On one hand, I wanted to stay where I was as a writer and journalist because it was familiar. I found a sense of comfort in knowing things others didn’t, not because I gained that experience through learning but because I had some sort of seniority. I had become one of the “old timers” (mostly through attrition). Life had become predictable in a way and that make me feel so safe even though I knew that I was stagnating in my craft.

Me on the first day of grad school

On the other hand, this new thing, this MFA and this journey toward finding my voice? This was what I yearned for. New air. New thoughts. New muscles being flexed. I took to this life as if this was where I was meant to be. But this also scared me. There were so many unknowns. Would I…could I…actually become the writer I’ve always wanted? This was not the inverted pyramid of journalism but the truth of fiction where I could wound or heal myself with a phrase — there was no detachment.
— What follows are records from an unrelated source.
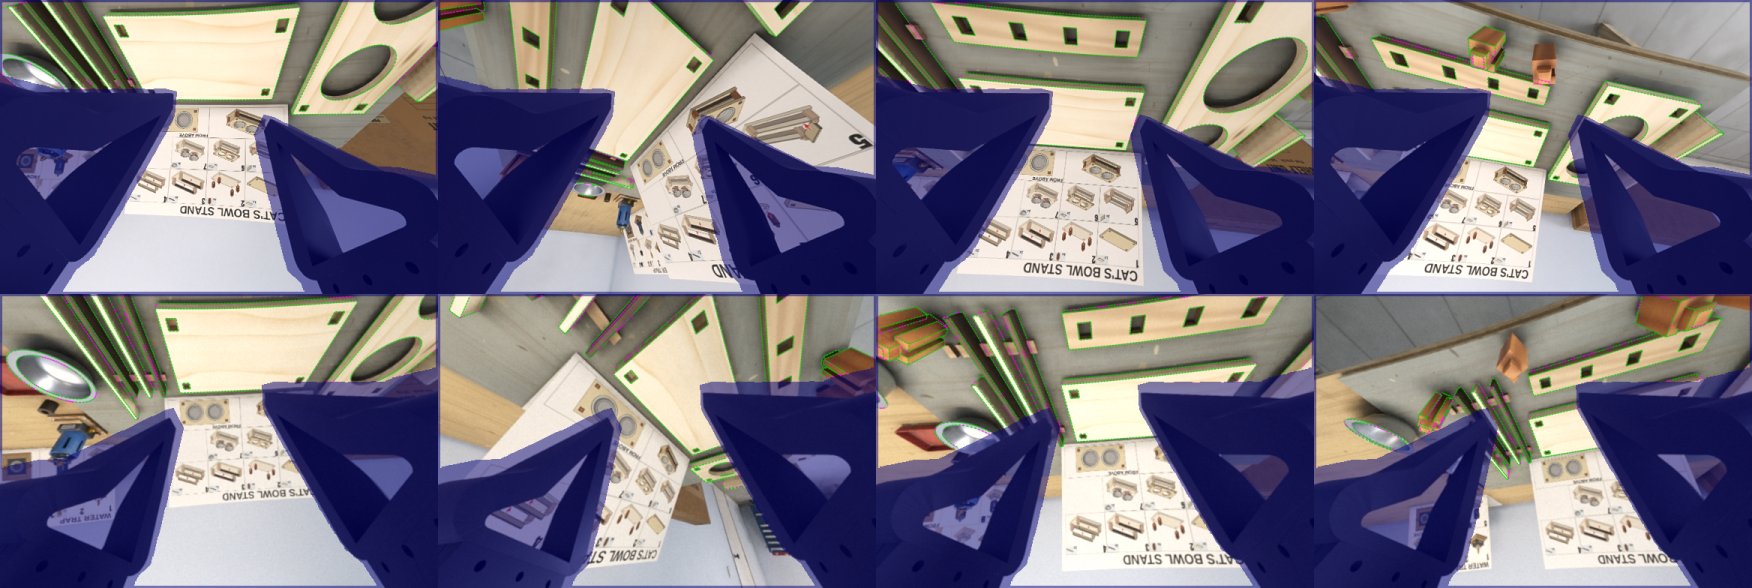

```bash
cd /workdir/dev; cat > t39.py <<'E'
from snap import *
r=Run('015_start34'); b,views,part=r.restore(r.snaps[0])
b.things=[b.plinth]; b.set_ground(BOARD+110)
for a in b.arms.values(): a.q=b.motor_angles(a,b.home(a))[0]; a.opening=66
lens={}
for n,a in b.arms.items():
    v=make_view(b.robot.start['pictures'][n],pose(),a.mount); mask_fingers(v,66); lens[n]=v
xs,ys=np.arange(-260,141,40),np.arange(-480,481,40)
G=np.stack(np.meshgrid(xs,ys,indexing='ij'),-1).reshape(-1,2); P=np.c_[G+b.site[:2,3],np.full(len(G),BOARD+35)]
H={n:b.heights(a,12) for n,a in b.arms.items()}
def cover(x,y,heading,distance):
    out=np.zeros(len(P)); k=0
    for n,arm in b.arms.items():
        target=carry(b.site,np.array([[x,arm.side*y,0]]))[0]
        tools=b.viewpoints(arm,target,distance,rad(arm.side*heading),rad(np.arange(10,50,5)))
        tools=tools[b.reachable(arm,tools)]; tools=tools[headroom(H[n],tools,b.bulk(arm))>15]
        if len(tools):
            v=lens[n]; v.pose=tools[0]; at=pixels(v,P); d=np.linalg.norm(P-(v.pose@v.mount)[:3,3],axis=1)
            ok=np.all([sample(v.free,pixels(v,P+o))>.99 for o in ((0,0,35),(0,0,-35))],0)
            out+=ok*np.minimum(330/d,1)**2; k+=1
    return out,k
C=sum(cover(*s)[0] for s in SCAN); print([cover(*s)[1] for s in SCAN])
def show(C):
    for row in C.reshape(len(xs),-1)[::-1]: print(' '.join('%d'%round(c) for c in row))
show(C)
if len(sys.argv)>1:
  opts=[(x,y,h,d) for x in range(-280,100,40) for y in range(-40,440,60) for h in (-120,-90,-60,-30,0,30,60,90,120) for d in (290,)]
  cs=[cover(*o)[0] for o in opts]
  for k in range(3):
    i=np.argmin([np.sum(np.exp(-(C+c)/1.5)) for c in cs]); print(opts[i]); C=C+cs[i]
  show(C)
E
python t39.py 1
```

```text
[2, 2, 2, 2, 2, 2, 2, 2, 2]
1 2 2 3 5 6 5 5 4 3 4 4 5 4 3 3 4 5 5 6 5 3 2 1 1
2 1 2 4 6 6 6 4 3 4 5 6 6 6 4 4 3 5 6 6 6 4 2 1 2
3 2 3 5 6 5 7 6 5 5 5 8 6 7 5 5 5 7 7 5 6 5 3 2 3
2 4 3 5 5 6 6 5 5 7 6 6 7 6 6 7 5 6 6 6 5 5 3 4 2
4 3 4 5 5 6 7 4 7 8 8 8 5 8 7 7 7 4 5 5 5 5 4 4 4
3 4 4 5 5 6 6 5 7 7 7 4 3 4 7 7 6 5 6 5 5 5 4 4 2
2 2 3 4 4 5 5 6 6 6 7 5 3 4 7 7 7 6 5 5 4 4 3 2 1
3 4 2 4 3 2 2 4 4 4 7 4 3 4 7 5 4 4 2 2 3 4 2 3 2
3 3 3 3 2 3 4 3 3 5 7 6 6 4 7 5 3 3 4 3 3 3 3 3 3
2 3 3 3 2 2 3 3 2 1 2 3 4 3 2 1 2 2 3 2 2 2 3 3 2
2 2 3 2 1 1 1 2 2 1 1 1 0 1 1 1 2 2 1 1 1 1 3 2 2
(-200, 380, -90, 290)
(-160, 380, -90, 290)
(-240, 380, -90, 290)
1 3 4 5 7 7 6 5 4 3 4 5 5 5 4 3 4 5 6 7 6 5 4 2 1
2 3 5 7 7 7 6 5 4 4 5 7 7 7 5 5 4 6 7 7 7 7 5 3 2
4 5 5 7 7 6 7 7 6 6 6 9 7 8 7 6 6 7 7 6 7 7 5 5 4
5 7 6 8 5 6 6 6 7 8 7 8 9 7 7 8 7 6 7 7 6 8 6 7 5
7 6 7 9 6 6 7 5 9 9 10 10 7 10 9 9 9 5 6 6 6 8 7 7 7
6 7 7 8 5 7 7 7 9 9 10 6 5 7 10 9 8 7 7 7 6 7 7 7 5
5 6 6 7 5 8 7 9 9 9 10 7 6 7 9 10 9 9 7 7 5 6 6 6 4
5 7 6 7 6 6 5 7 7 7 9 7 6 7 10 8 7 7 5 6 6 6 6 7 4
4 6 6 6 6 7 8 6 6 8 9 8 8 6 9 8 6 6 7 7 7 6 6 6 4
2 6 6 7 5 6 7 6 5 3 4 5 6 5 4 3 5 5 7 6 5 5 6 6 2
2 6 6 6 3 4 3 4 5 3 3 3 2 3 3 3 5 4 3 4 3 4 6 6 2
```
Scared. I was scared either way.  Then I read this quote and it made all the sense in the world.

In order for me to stop being scared, I needed to be ready to destroy the past.

That didn’t mean to quit one or both — newspapering or MFA. That meant that I needed to rethink what it meant to be a writer and a storyteller. That meant I needed to define what that was for myself and how I could carve my own reality.

Once you understand the meaning of your writing, you can carve out your own destiny. (Click to tweet this)

That’s when I began to own who I really was — a storyteller who can tell a story in many different ways.  I chased stories with a new zeal and read everything I could get my hands on, including creative nonfiction. I wanted to learned how different stories and writers worked.

I became an apprentice to words. 

So now, among the sea of tweets and statuses and the speed of changing technology, I know that the world still needs storytellers. That talent is one of the building blocks of humanity. People will always want a story.

And that, readers, is the most freeing thing in this world.